Australian politician

Roland Frederick Herbert Green (29 October 1885 – 27 April 1947) was an Australian politician. He was a Country Party member of the Australian House of Representatives from 1922 to 1937, representing the electorate of Richmond in New South Wales.

Green was born at Emmaville in the Northern Tablelands, where his father was manager of Nebea Station, and was educated at Tamworth Public School and Sydney Boys High School, where he matriculated in 1902. He spent time working on a rubber plantation in eastern Peru and in an exploration party in Nigeria, and visited England, Canada and the United States to learn about agriculture then did dairying work on the North Coast of New South Wales. He studied at the University of Sydney from 1902, and after graduation worked as an assistant stock inspector in Armidale; he also took up a farm, "Pine Vale", at Woolomin.

After six years in the army reserve with the Australian Light Horse, Green enlisted in the military at the outbreak of World War I and embarked as a lieutenant in the 6th Light Horse Regiment on the Suevic on 21 December 1914. He saw service in Egypt, at the Battle of Gallipoli and on the Western Front; he was shot once at Gallipoli, recuperated with a long hospital stay and return to Australia in 1916, before re-embarking in November 1916. He served until again injured when he lost a leg at the Battle of Menin Road in Belgium, in September 1917. He returned to Australia on 30 June 1918 and returned to his farm at Woolomin. He was a co-founder and the first vice-president of the Limbless and Maimed Soldiers' Association, a member of the Tamworth Pastures Protection Board, and was an unsuccessful Progressive Party candidate at the 1922 state election.

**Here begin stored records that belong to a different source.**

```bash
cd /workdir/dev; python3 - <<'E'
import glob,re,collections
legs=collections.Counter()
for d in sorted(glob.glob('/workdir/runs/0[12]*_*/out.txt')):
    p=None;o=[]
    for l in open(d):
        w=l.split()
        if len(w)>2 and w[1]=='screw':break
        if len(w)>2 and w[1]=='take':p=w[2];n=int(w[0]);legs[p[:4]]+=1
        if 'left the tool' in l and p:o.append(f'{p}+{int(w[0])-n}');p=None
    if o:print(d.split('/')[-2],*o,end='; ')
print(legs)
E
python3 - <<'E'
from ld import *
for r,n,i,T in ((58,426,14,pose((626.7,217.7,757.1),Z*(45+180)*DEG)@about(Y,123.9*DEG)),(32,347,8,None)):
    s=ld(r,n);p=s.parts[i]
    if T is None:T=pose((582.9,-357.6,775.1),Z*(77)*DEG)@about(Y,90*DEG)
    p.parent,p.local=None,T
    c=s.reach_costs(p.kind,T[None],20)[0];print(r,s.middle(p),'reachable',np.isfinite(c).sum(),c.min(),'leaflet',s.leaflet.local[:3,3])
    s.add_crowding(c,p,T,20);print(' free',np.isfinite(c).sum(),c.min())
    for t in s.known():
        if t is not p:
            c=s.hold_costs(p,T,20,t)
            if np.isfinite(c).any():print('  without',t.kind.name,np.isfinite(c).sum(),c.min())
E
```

To general surprise, Green won the House of Representatives seat of Richmond for the Country Party at the December 1922 election, defeating the sitting member and government minister Walter Massy-Greene. Green used an ingenious punning campaign slogan: "Vote for the Green without an E" (i.e. "a knee"). Lack of an E in his name also gave him precedence on the ballot paper over Massy-Greene (who had not adopted a hyphenated surname at that time). In 1927, he was credited as the "prime mover" behind an increase in the butter tariff. He remained the member for Richmond until his defeat at the 1937 election by Larry Anthony (senior), another Country Party candidate.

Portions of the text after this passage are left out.